RAIN-MAKING.[1] |
By FERNANDO SANFORD,
PROFESSOR OF PHYSICS, LELAND STANFORD JUNIOR UNIVERSITY.
I SHALL ask your attention this evening to the scientific principles which are involved in the condensation of atmospheric vapor, and to some of the attempts which have been made to produce this condensation by artificial means.
Since the change from atmospheric vapor to water involves a change of the physical state of the same substance from a gas to a liquid, it is important that we understand clearly the difference between these two physical states.
Both liquids and gases are undoubtedly made of very small particles called molecules. In a gas these molecules are not held together by any force, but each molecule is a perfectly independent body, free to move in any direction without reference to any other molecule, except as its motion may be interfered with by colliding with another. Under all known conditions these gaseous molecules are actually in rapid motion, each one moving at its own rate and in its own path, unaffected by any known force except gravitation. Each molecule will, accordingly, move in a straight line until it collides with another molecule. When two molecules collide, their direction of motion will be changed according to the angle of collision, but on account of their high elasticity they rebound with the same force with which they collide, and the sum of their motions will be practically the same as before. Hence, no number of collisions between the molecules themselves will ever bring them to rest.
If confined within solid walls, they strike against these walls and rebound from them just as they do from each other. In doing so each molecule exerts a pressure upon the wall during its time of contact, and the sum of these pressures is the whole pressure of the gas upon the walls of its containing vessel.

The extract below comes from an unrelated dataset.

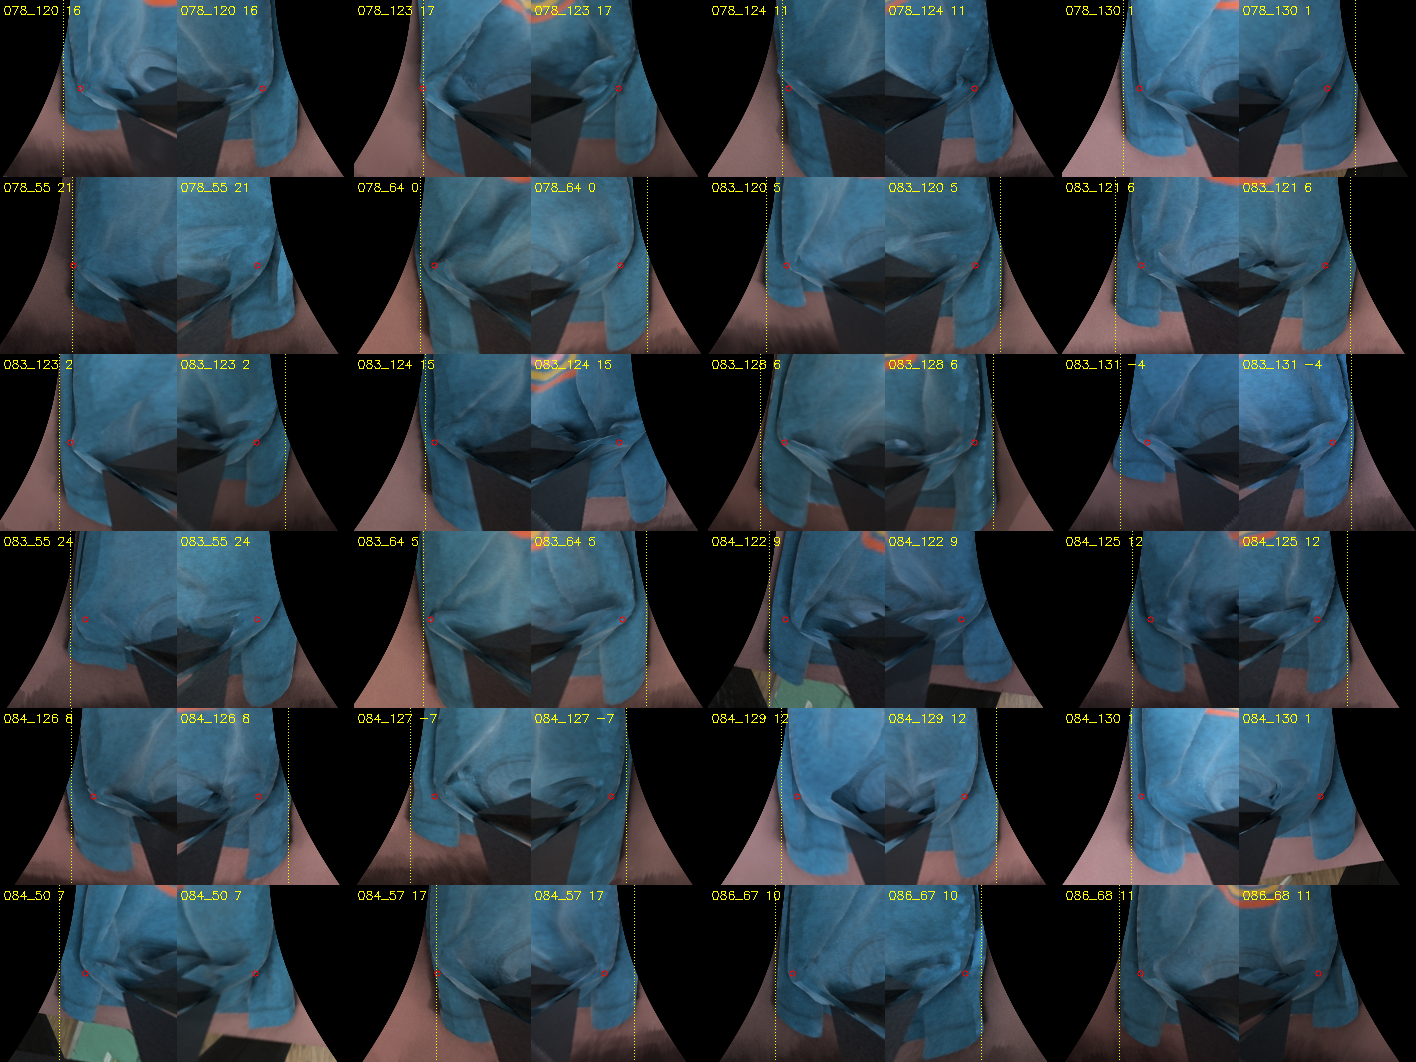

These walls are likewise composed of similar molecules, but held together by some unknown force, and it is the surface layer of these molecules which must bear the shock of the molecular bombardment of the gas. Accordingly, the molecules of the solid walls, while not free to be driven about from one place to another, like the gaseous molecules, are nevertheless set in vibration; and since they can not lie as close together while in vibration as they could at rest, the solid mass of the walls is made to expand. By measuring the amount of this expansion we can de-
- ↑ A lecture given before the students of the Leland Stanford Junior University, March 6, 1894.